La CIN guida la progressione del tumore, in parte attraverso la generazione di eterogeneità del numero di copie genomiche, che funge da substrato per la selezione naturale2,4,8,9,10. La CIN è associata a metastasi11, resistenza terapeutica12 ed evasione immunitaria13,14 ed è il risultato dell'errata segregazione dei cromosomi durante la mitosi15. Una caratteristica delle cellule tumorali con CIN è la presenza di cromosomi in ritardo nell'anafase15. I cromosomi disgregati finiscono spesso nei micronuclei, che hanno involucri soggetti a rottura, esponendo il loro contenuto genomico al citosol6,11,16,17. Il diffuso danno al DNA derivante da tale rottura può catalizzare anomalie genomiche, inclusi complessi riarrangiamenti cromosomici noti come cromotripsi18,19. I cromosomi incapsulati nei micronuclei sono spesso totalmente o parzialmente reintegrati nel nucleo primario dopo la mitosi e come tali possono propagare le anomalie genetiche acquisite, mentre si trovano nel micronucleo, alle cellule figlie18,19. In contrasto con le ramificazioni genomiche della missegregazione cromosomica, si sa poco sugli effetti del transito cromosomico nei micronuclei sull'integrità del paesaggio epigenetico.
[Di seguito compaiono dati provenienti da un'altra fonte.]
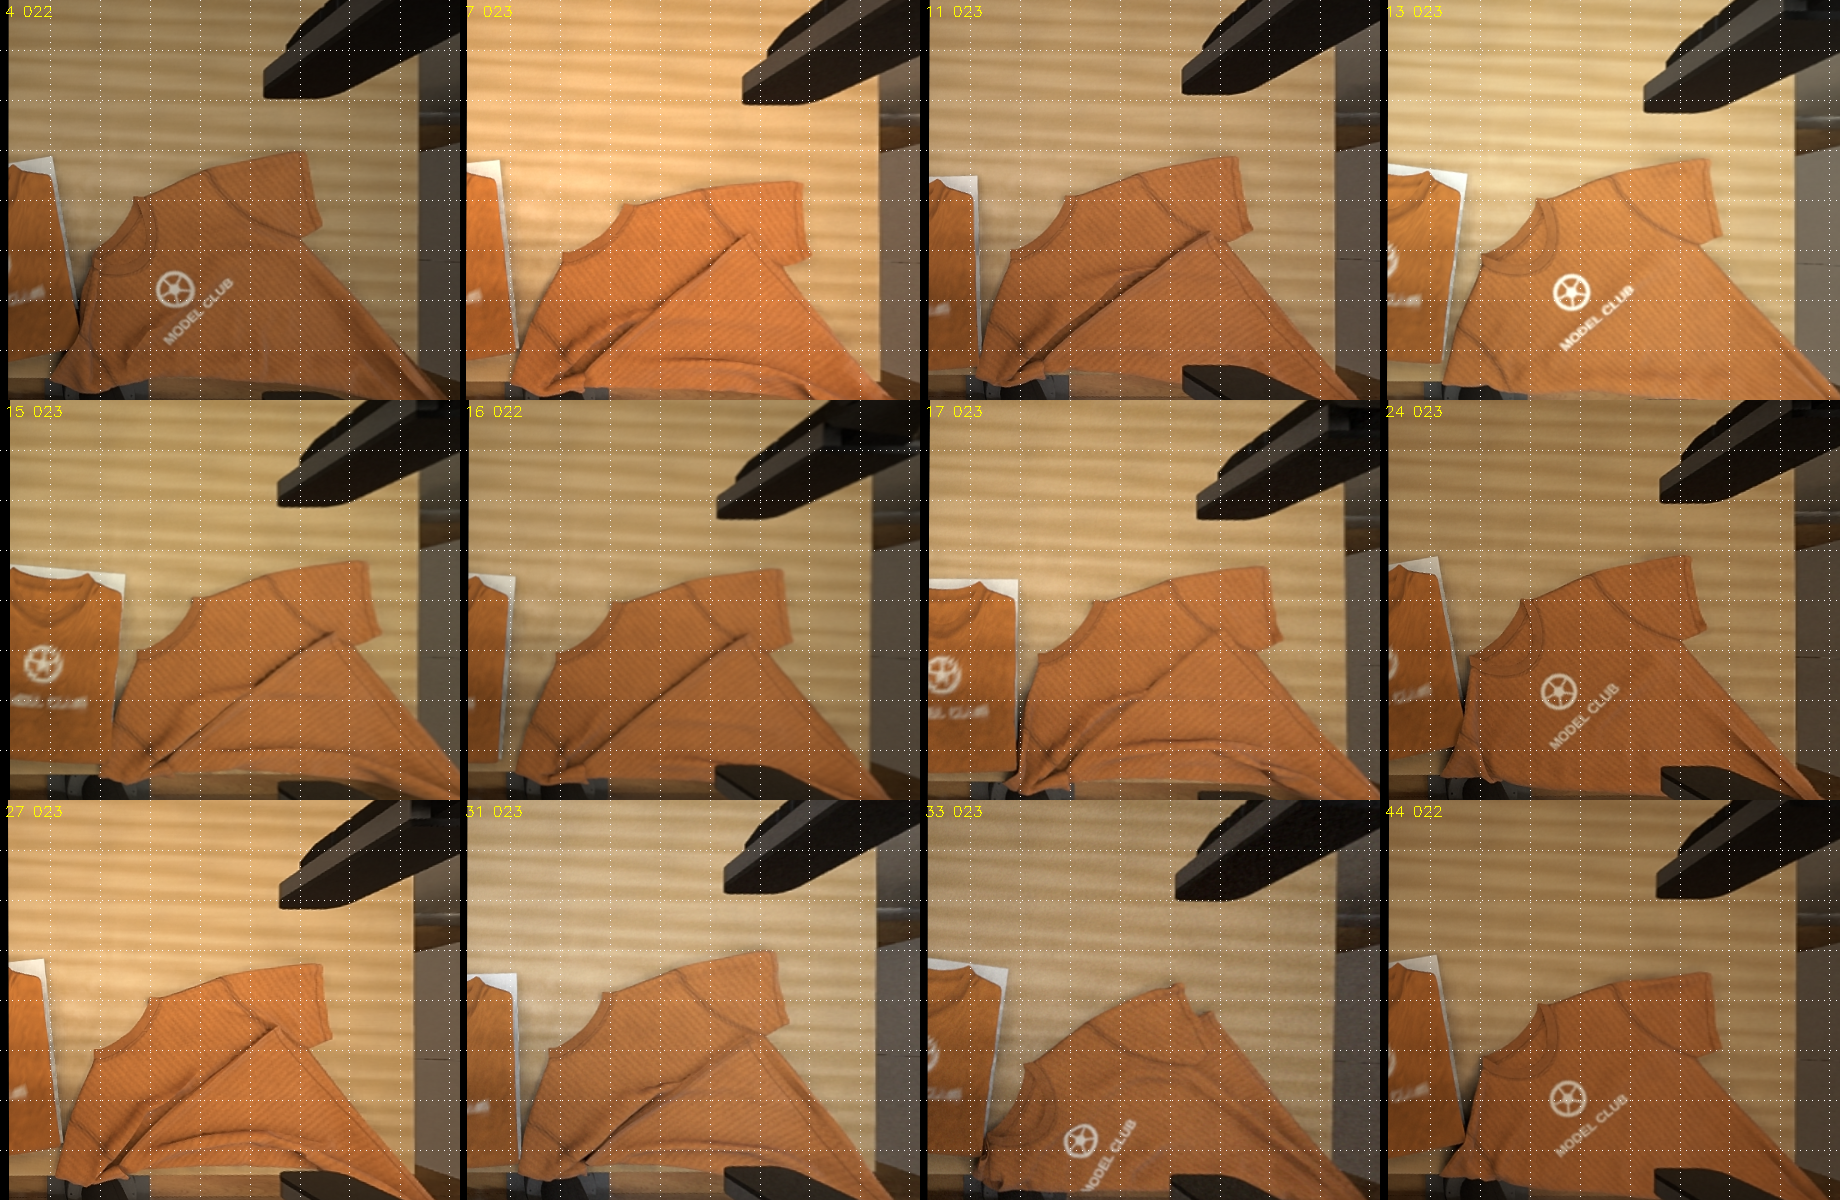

Per determinare le conseguenze epigenetiche del sequestro cromosomico nei micronuclei, abbiamo utilizzato la microscopia a immunofluorescenza per valutare lo stato dei PTM istonici canonici nelle cellule epiteliali mammarie umane non trasformate (MCF10A), nelle cellule epiteliali pigmentate retiniche immortalate con telomerasi (RPE-1), cellule di cancro ovarico sieroso di grado (HGSOC) (OVCAR-3) e cellule di cancro al seno triplo negativo sia umane che murine (MDA-MB-231 e 4T1, rispettivamente). Abbiamo osservato differenze sostanziali nella distribuzione dei PTM istonici confrontando nuclei primari e micronuclei. I micronuclei presentavano riduzioni del segno di attivazione trascrizionale, l'acetilazione della lisina, in più residui lungo la coda dell'istone H3 (H3K9ac, H3K27ac e, in misura minore, H3K14ac, che veniva perso solo nelle cellule tumorali). Inoltre, i due siti canonici di ubiquitinazione sugli istoni, la mono-ubiquitinazione repressiva dell'istone H2A (H2AK119ub) e la mono-ubiquitinazione gene-corpo-specifica dell'istone H2B (H2BK120ub), hanno mostrato riduzioni sostanziali, con una perdita quasi completa di H2BK120ub ( Fig. 1a,b e dati estesi Fig. 1a,b). Le modifiche ai modelli PTM dell'istone nei micronuclei sono state notevolmente conservate tra le cellule non trasformate e derivate dal cancro, nonché tra le specie, indipendentemente dalla velocità basale della formazione dei micronuclei (Fig. 1b e Dati estesi Fig. 1b, c). Sebbene alcuni importanti eventi di metilazione della lisina sull'istone H3 siano stati preservati nei micronuclei, altri, come H3K9me3, H3K27me3 e H3K36me3, sono stati arricchiti (Dati estesi Fig. 1d). Il trattamento con l'inibitore della pan-istone deacetilasi (HDAC) vorinostat ha portato al ripristino quasi completo dei segnali H3K9ac, H3K14ac e H3K27ac nei micronuclei, mentre il trattamento con l'inibitore EZH2 GSK126 ha portato a una riduzione dell'intensità della colorazione H3K27me3 (Fig. 1c e Dati estesi Fig. 2a–e). Questi cambiamenti nei PTM degli istoni indicano un equilibrio alterato degli enzimi che modificano gli istoni, molti dei quali sono risultati assenti nei micronuclei (Dati estesi Fig. 2f-h). Inoltre, abbiamo osservato una ridotta fosforilazione della subunità B1 (RPB1) dell'RNA polimerasi II nei micronuclei rispetto ai nuclei primari, suggerendo una ridotta attività trascrizionale (Dati estesi Fig. 2i,j).